Univerres d’artistes

Egidio Costantini avec Georges Braque, Incontro, 1954 © François Fernandez Photographe

Au Musée Lalique, les maîtres de l’Art moderne rencontrent le verre. Une vingtaine de pièces témoignent de l’art d’Egidio Costantini qui collabora avec les plus grands créateurs du XXe siècle : Picasso, Kokoschka, Braque, Arp, Chagall, Ernst…

Egidio Costantini (1912-2007) « pense avec le cœur et c’est par le souffle des forges du cœur qu’il prolonge les audaces transparentes et gracieuses de Venise », admira Jean Cocteau. Rien ne prédisposait cependant le verrier italien à embrasser une profession à laquelle il vint sur le tard et par hasard : alors distillateur de bois, il découvre dans ses fours refroidis d’étonnantes cristallisations aux envoutantes teintes bleues. Il décide de s’orienter vers le verre, se rend à Murano. D’abord représentant, il ouvre rapidement son atelier. Souhaitant travailler avec des artistes, Costantini envoie, au culot, une cinquantaine de lettres : seul le surréaliste Kino Krayer répond. Ce sera la première collaboration d’une longue série : dès le début des années 1950, il transforme des dessins de créateurs majeurs en œuvres en trois dimensions gracieuses, dans sa Fucina degli Angeli (Forge des Anges), réalisant l’alliance parfaite entre art et artisanat avec l’amicale complicité de la célèbre collectionneuse et mécène Peggy Guggenheim.

« Je voulais trouver un autre ordre, une autre valeur de l’homme dans la nature. Il ne devait plus être la mesure de toute chose, ni tout rapporter à sa mesure, mais au contraire toutes choses et l’homme devaient être comme la nature, sans mesure. Je voulais créer de nouvelles apparences, extraire de l’homme de nouvelles formes » écrivait Jean Arp dans Jours Effeuillés. Les pièces de verre ici présentées – le relief organique qu’est Figura-Torero et les formes d’une intense douceur de La Famiglia ou de Due Pupi – illustrent le crédo du natif de Strasbourg avec leur aspect épuré où se devine une puissante pulsation vitale. Impression similaire dans le surprenant Bucranio du Corbusier évoquant de manière méditative le crâne d’une improbable bestiole appartenant à une espèce sans doute disparue depuis des millénaires.
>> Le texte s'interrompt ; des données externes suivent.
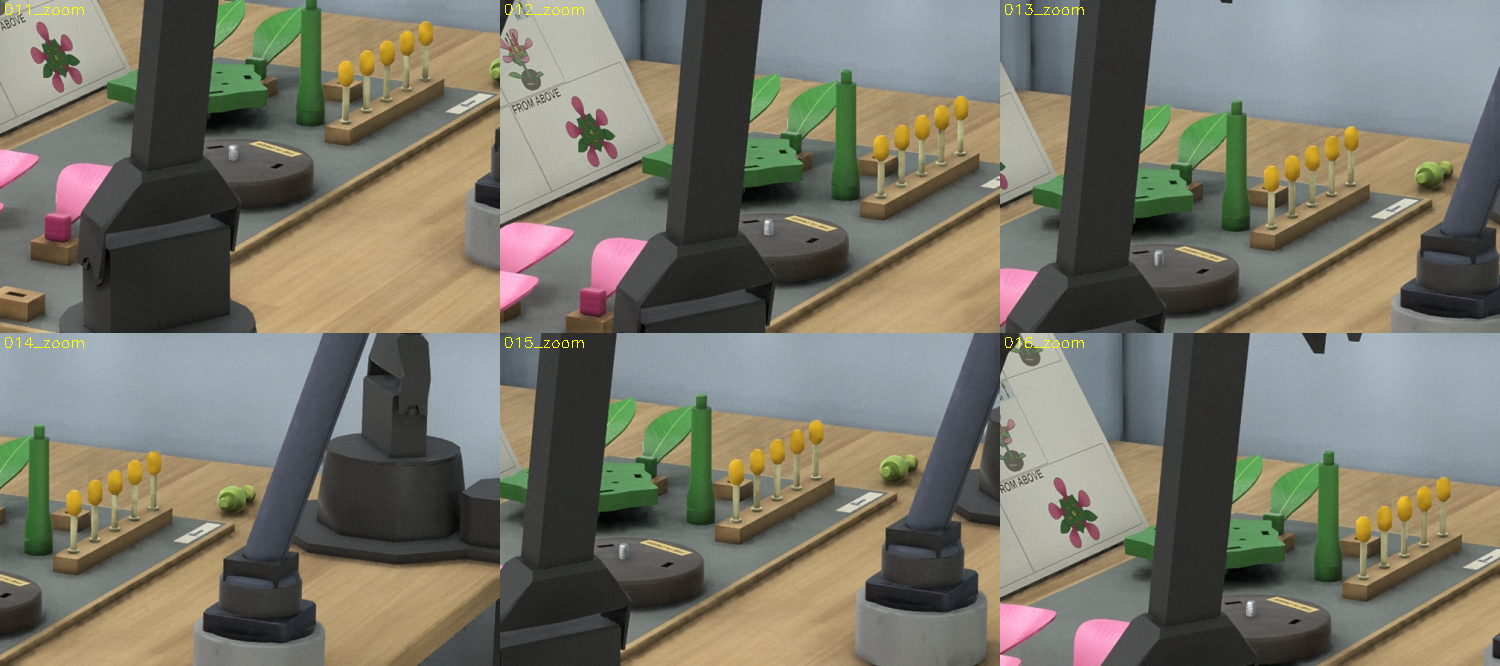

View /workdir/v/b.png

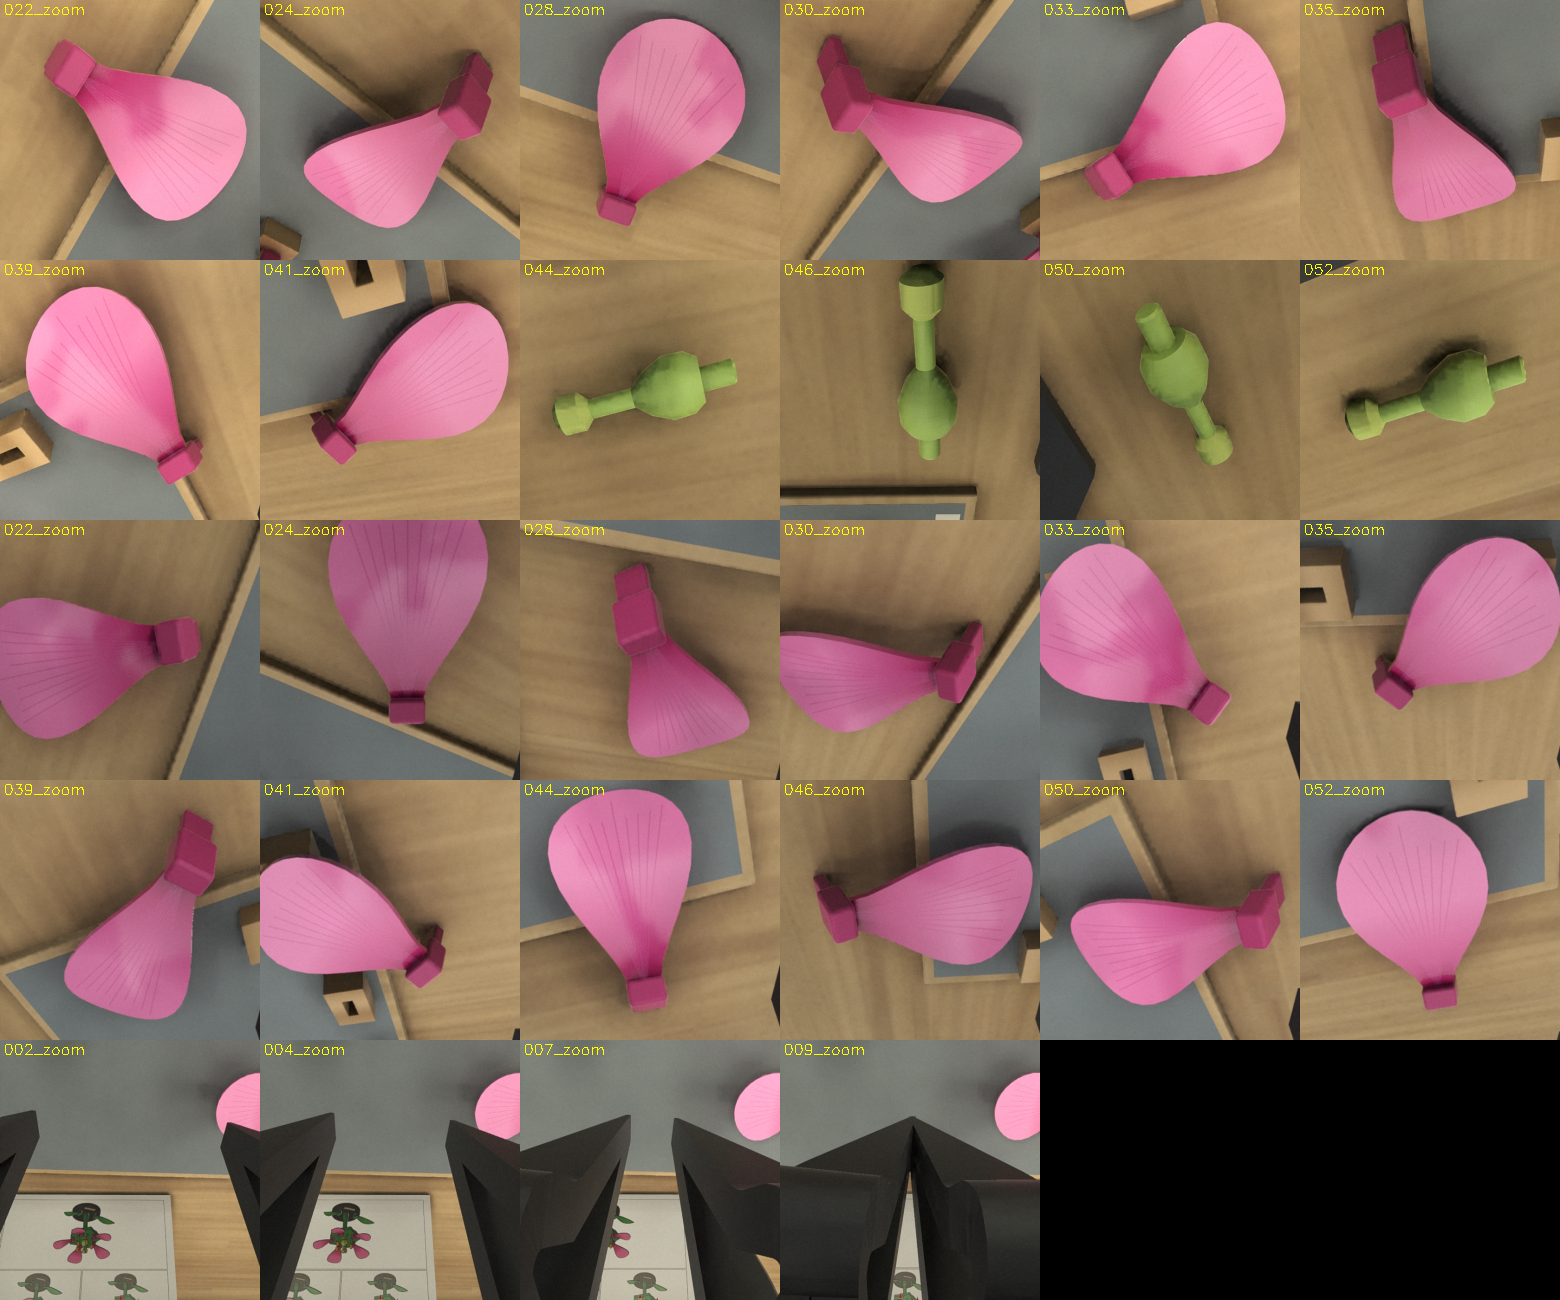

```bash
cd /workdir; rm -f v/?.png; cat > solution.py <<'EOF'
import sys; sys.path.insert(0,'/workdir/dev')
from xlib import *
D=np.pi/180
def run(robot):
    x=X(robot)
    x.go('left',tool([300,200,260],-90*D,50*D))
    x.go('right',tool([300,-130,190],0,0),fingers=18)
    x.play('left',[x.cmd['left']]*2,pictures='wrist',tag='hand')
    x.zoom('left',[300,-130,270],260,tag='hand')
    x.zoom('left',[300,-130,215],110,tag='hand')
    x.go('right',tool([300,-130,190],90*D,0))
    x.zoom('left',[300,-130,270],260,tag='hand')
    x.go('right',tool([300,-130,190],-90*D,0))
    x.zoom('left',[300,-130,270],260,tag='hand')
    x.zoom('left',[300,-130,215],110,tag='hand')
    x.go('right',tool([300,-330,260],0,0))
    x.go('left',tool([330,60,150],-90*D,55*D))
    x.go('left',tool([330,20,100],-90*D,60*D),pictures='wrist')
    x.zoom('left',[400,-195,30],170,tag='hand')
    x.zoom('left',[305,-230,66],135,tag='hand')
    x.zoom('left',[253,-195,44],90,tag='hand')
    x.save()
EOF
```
Au fil d’une exposition élégamment scénographiée – qui tient à la fois de l’aventure esthétique en forme de jeu permanent avec la lumière et de défi technique – on croise également deux charmants profils se faisant face, amoureux, de Georges Braque, les créations évoquant les vitraux de la Cathédrale de Metz de Marc Chagall, les animaux étranges de Max Ernst, le bestiaire fantastique de Pablo Picasso et l’abstraction géométrique rigoureuse de Lucio Fontana.